The genus Teucrium (Lamiaceae) comprises shrubs and herbs, and the majority predominantly distributed in southwest regions of China [1]. The phytochemical research on this genus revealed that diterpenes, flavonoids, and triterpenes were the main metabolites of this plant [2]. Diterpenoids are well known as one of the primary secondary metabolites within the Lamiaceae family, and several complex diterpenoid scaffolds have been reported from the genus Teucrium [3-5]. Especially, abietane and clerodane exhibit interesting biological activities, including anti-ferroptosis [6], anti-inflammatory [7], anti-neuroinflammation [8], antifeedant [9], and cytotoxic activities [10], which have drawn the interest of pharmacologist.

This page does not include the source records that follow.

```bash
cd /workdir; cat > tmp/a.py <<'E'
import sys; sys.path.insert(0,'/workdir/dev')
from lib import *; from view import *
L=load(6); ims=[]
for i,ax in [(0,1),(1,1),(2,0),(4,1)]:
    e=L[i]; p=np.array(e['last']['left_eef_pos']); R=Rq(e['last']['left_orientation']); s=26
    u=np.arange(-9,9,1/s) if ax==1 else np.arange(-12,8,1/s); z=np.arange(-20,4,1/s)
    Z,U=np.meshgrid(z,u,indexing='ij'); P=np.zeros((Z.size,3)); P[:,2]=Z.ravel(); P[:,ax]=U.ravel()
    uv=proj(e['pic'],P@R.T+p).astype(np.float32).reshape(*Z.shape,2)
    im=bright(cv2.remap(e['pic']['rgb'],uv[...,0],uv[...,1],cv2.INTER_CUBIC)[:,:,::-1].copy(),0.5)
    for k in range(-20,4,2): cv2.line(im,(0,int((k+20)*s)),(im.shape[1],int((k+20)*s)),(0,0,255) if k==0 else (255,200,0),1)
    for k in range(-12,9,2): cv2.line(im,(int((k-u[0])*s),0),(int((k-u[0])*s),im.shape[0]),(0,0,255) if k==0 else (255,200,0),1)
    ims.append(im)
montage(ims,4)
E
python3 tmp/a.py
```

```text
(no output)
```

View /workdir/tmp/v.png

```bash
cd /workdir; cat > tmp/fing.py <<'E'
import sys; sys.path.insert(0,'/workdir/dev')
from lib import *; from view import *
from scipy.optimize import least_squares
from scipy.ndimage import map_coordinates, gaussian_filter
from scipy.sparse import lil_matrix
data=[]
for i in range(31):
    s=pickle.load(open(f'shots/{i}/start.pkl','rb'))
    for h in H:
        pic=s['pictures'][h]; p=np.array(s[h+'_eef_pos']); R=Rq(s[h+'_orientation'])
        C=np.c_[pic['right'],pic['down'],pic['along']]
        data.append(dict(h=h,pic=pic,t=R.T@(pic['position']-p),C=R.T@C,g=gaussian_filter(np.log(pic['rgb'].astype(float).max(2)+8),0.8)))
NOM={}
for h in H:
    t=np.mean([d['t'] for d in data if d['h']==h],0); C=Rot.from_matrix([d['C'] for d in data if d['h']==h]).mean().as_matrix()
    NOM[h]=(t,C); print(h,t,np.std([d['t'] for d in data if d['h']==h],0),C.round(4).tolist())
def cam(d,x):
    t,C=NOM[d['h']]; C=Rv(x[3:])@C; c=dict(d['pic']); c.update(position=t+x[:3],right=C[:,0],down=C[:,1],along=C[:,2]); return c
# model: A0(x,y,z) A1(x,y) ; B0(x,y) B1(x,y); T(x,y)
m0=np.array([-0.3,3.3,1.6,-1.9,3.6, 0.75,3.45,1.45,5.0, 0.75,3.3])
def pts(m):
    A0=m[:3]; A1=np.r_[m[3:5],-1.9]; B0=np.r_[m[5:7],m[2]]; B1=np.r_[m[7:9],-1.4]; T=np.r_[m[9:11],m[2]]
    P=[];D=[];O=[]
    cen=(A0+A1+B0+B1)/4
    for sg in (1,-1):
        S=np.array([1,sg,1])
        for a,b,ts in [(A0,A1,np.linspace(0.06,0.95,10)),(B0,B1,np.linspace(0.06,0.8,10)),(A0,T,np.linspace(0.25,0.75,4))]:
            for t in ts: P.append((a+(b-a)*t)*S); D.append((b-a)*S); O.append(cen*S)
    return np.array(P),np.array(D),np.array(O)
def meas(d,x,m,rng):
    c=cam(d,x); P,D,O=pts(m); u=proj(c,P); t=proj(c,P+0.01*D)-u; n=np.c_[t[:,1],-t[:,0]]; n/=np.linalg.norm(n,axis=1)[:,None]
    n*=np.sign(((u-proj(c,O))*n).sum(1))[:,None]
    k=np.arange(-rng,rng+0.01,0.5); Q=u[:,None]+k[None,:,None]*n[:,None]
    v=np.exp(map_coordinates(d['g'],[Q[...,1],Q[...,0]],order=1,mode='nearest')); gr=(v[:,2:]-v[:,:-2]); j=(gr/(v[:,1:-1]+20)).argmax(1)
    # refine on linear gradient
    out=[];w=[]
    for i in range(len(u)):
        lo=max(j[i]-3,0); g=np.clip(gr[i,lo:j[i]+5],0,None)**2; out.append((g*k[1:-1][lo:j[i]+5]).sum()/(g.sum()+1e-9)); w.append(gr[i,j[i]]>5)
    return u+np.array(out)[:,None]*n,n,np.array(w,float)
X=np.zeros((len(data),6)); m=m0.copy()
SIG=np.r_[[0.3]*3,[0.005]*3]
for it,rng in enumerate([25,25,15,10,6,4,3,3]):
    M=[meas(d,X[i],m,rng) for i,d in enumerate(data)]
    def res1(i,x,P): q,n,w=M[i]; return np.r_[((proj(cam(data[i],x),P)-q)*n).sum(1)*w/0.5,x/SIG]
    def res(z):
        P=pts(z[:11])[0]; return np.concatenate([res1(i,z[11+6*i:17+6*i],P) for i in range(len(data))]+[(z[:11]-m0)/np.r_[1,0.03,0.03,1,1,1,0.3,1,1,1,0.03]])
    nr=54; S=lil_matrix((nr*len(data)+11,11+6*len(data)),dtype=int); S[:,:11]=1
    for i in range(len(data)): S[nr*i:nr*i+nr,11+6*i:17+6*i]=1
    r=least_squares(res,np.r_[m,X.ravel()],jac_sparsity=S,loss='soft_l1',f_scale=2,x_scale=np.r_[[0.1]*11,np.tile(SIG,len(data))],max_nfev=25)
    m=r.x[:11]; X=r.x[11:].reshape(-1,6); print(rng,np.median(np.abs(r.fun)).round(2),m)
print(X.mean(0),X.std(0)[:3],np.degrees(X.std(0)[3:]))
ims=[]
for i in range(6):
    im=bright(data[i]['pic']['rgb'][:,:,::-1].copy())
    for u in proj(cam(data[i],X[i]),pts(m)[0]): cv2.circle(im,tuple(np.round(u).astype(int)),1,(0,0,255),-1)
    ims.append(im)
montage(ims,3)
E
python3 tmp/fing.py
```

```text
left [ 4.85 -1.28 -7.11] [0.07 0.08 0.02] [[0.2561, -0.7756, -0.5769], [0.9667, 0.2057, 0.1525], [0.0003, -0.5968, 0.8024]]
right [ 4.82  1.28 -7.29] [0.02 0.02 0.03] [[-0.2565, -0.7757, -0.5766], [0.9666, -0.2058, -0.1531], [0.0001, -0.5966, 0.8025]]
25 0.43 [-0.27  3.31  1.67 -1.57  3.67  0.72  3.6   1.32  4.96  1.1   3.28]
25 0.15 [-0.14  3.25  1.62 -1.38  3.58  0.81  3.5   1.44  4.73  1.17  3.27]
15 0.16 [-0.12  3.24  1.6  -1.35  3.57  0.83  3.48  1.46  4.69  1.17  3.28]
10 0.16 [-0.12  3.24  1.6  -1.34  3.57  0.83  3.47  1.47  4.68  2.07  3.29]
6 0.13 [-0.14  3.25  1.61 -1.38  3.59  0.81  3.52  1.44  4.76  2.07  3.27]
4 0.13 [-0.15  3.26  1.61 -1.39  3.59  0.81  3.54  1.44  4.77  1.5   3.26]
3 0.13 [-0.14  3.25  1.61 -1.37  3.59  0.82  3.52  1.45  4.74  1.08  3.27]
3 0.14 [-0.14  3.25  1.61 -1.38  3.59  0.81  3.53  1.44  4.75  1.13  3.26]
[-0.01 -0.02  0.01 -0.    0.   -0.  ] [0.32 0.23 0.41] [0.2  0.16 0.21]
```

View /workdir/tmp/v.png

Teucrium quadrifarium, a plant of the genus Teucrium, is a folk medicine to treat wind heat syndrome, and nosotoxicosis [11, 12]. However, to date, the phytochemical investigation of T. quadrifarium has yielded only a few natural compounds, such as flavonoids [13] and neo-clerodane diterpenoids [14]. As part of our efforts to obtain structurally intriguing and biologically significant clerodane-diterpenoids, a phytochemical study of T. quadrifarium was undertaken. As a result, twenty clerodane diterpenoids, including four previously undescribed neo-clerodane diterpenoids (1–4) were obtained. Herein, the structural elucidation, and anti-ferroptosis effects of these isolates were reported.

2 Results and discussion

Teucrifaride A (1) possesses the molecular formula of C₁₉H₂₀O₆, based on the HR-ESI-MS ion at m/z 367.1149 [M + Na]⁺ (cacld 367.1152). In the ¹H NMR spectrum (Table 1), one methyl (δ_H 1.03) and three olefinic protons (δ_H 6.75, 7.46, 8.09) were observed. Moreover, in the ¹³C NMR (Table 2) spectrum, 19 carbon resonances were assigned to one methyl, five methylenes, seven methines, and six non-protonated carbons, respectively. Moreover, a characteristic furan ring [δ_H/δ_C 6.75 (d, J = 2.4 Hz)/108.4 (C-14), 7.46 (t, J = 1.8 Hz)/144.7 (C-15), 8.09 (s)/147.6 (C-16), and δ_C 127.8 (C-13)] was deduced based on the 1D NMR data. The ¹H-¹H COSY correlations of H₂−1/H₂−2/H₂−3/H-4, H-10/H₂−1, and H-6/H₂−7/H-8, H-8/H₃−17, combined with the HMBCs of H-4 (δ_H 3.12) with C-5, C-18, of H-6 (δ_H 4.50) with C-5, C-18, of H-10 (δ_H 2.90) with C-6, C-8, C-11, C-20, of H₃−17 (δ_H 1.03) with C-9, and of H-11, H-13, and H-16 with C-12 (δ_C 191.8) suggested that compound 1 was a characteristic neo-clerodane diterpenoid analogue, with one γ-lactonic ring unit [15]. In addition, an additional γ-lactonic ring fragment constructed via C-5–C-20 according to the key HMBC correlations of H-10, H-8, and H-11 with C-20, combined with the downfield characteristic at C-5 (δ_C 83.9). Thus, as shown in Fig. 1, the planner structure of 1 was constructed.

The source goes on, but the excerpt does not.